Hollywood icon Annette Bening has spoken up about her feelings toward her transgender son.

Bening, who is known for keeping quiet about her personal life, opened up in an interview for AARP, when she brought up a book recently given to her by her son, Stephen Ira. In the novel, “Little Fish” by Casey Plett, a young transgender woman finds out, to her surprise, that her Mennonite grandfather might also have been trans.

The four-time Academy Award nominee then went on to add:

“He’s managed something that’s very challenging with great style and great intelligence. He’s an articulate, thoughtful person, and I’m very, very proud of him.”

Ira, 27, is the firstborn child of Bening, who can currently be seen starring as Senator Dianne Feinstein in “The Report,” and fellow A-lister husband Warren Beatty. Assigned female at birth and given the name Kathlyn Elizabeth, he came out as trans and began transitioning at 14.

Beatty has previously expressed his own support for his son, telling Vanity Fair in 2016, “He’s a revolutionary, a genius, and my hero, as are all my children.”
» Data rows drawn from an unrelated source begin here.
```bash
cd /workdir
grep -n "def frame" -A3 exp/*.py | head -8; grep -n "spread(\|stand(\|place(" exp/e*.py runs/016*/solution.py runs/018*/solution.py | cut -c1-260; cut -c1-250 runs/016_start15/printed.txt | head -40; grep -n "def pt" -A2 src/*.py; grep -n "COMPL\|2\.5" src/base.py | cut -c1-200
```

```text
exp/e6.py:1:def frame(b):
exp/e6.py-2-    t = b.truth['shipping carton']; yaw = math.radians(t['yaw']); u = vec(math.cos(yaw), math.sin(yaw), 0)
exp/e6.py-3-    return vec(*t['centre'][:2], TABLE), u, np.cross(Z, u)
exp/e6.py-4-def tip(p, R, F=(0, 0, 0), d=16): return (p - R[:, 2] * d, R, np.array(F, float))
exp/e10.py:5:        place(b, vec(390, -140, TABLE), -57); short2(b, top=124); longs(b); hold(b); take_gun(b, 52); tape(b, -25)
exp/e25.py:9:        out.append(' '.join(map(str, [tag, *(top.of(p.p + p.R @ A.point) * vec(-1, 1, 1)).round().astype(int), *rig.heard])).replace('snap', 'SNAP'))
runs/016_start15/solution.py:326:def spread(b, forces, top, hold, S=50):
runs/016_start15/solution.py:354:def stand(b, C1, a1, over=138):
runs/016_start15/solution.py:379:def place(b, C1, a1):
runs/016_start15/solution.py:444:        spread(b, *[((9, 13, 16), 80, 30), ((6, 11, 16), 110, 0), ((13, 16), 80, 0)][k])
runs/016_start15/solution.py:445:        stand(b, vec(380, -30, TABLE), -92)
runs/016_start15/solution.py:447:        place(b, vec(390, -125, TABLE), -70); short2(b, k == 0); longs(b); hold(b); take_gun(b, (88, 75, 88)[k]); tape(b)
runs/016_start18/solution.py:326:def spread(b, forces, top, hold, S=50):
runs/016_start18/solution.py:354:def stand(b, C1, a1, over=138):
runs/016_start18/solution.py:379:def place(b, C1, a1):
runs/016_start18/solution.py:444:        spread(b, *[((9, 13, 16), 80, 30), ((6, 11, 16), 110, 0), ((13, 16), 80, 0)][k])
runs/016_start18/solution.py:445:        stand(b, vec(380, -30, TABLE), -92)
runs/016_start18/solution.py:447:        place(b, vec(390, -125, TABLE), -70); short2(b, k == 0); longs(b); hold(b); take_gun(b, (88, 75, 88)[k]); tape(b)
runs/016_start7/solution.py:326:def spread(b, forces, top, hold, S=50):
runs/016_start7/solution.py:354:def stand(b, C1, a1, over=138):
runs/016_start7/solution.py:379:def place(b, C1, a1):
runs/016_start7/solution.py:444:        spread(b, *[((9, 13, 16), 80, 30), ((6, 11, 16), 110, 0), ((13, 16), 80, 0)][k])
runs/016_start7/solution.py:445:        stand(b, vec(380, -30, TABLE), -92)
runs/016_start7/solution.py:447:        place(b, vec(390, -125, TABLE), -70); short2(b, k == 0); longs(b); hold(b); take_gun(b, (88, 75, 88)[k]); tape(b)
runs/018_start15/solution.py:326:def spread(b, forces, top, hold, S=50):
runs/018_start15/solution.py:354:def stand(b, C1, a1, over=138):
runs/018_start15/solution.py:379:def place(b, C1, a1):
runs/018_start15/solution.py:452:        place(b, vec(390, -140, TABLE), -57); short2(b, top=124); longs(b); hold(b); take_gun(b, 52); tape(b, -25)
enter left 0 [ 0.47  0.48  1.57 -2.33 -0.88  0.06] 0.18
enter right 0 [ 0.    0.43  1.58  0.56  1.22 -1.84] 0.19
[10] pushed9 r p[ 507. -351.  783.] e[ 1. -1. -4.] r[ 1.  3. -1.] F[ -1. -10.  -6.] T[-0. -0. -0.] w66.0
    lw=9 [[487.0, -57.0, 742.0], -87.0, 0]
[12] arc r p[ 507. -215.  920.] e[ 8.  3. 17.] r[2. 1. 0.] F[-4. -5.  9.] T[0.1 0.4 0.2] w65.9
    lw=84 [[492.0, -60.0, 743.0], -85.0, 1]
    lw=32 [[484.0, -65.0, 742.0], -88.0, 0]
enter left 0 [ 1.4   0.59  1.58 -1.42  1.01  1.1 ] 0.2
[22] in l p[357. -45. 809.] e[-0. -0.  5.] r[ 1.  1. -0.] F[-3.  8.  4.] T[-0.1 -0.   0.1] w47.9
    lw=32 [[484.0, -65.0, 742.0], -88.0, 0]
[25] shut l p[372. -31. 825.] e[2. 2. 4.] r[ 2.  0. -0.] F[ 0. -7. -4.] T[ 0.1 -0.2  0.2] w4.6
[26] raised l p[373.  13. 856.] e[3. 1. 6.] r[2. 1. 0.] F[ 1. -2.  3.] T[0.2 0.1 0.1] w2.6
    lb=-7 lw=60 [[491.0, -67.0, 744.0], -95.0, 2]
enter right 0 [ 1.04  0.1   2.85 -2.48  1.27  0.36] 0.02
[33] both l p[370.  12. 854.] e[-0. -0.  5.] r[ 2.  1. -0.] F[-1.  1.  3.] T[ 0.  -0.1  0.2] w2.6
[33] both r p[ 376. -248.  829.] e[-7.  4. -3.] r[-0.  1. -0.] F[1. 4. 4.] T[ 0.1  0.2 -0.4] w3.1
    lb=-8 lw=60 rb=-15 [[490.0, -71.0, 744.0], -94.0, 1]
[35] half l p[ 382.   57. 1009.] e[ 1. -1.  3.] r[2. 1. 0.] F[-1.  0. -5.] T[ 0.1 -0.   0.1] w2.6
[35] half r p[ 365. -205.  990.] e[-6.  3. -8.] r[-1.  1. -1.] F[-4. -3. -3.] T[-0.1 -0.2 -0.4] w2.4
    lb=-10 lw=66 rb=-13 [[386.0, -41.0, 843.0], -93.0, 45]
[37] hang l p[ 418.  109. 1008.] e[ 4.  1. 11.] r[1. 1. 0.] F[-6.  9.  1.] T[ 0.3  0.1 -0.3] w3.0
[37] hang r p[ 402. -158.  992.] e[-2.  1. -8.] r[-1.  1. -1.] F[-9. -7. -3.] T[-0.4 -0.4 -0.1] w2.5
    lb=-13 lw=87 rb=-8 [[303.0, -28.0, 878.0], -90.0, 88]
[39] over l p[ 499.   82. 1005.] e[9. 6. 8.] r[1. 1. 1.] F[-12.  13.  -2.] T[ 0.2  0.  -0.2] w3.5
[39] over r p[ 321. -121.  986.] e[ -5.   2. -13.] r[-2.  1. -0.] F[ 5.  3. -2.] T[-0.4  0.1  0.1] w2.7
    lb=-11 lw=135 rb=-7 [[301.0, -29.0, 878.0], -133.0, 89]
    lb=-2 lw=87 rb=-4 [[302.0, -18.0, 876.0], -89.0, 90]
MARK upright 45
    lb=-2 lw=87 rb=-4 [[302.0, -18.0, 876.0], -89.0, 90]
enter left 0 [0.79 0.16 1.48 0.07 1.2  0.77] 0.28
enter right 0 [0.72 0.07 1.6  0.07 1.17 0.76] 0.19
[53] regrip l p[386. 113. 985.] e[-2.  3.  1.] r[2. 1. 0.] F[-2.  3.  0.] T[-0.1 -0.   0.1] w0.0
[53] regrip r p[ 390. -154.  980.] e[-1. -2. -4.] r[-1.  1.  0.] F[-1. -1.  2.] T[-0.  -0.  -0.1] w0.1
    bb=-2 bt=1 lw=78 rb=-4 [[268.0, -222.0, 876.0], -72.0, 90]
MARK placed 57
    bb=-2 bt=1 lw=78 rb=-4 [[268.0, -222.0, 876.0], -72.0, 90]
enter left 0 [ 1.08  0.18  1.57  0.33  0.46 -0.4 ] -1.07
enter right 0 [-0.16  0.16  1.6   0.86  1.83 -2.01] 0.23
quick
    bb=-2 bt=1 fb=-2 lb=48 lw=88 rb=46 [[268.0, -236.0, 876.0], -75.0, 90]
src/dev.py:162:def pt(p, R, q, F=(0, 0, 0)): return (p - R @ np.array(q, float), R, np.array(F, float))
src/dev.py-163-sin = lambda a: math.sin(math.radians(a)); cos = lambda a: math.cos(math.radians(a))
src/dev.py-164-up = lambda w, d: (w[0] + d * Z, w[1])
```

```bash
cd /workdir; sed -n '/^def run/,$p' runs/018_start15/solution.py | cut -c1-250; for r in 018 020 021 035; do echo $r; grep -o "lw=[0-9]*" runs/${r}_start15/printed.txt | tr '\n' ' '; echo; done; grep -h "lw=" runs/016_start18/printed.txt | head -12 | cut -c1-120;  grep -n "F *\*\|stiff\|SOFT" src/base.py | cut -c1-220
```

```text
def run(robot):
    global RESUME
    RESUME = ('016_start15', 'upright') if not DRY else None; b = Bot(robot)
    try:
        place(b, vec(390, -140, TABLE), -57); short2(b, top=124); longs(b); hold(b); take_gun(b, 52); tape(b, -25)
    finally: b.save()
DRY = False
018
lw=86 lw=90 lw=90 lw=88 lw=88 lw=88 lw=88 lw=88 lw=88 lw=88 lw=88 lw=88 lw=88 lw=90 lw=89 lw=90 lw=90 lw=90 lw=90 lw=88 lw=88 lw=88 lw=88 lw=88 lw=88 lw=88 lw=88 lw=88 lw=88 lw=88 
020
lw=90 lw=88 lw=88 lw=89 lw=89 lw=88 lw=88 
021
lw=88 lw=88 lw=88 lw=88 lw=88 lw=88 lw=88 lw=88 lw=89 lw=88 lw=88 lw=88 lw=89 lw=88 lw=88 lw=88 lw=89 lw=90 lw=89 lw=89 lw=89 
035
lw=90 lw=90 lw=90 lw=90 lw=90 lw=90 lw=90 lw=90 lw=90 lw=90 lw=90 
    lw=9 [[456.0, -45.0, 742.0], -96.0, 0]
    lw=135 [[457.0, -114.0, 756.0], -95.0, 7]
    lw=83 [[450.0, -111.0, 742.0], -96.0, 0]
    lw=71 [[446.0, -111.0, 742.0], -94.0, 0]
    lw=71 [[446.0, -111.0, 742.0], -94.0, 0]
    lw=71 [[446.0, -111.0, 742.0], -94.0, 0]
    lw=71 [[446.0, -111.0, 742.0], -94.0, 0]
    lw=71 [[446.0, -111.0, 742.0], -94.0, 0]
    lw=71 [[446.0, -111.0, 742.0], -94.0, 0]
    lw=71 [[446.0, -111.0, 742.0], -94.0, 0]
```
Stephen Ira (Image via Twitter)

Ira, a poet and writer, first spoke out publicly about his transition in a 2012 video on the WeHappyTrans website. He made news after the 2014 suicide of transgender teen Leelah Alcorn, when he published a series of tweets in response to the revelation she had been taken to Christian therapists who tried to persuade her being trans was wrong.

“Give this young woman the peace in death that she deserves and work for what she wanted, work for the things she needed while she lived,” he began. “IF YOU CAN’T HANDLE HAVING A TRANS KID, DON’T HAVE KIDS.”

He went on to add, “if your therapist tries hard to convince you not to transition, that’s conversion therapy!,” before revealing, “I survived conversion therapy and transphobic abuse.”

He concluded his series of Tweets by offering encouragement and support for others in the trans community, saying, “I am attractive to people who are not trans,” and that he has “a beautiful boyfriend.”

“You will and can be loved and adored,” he concluded.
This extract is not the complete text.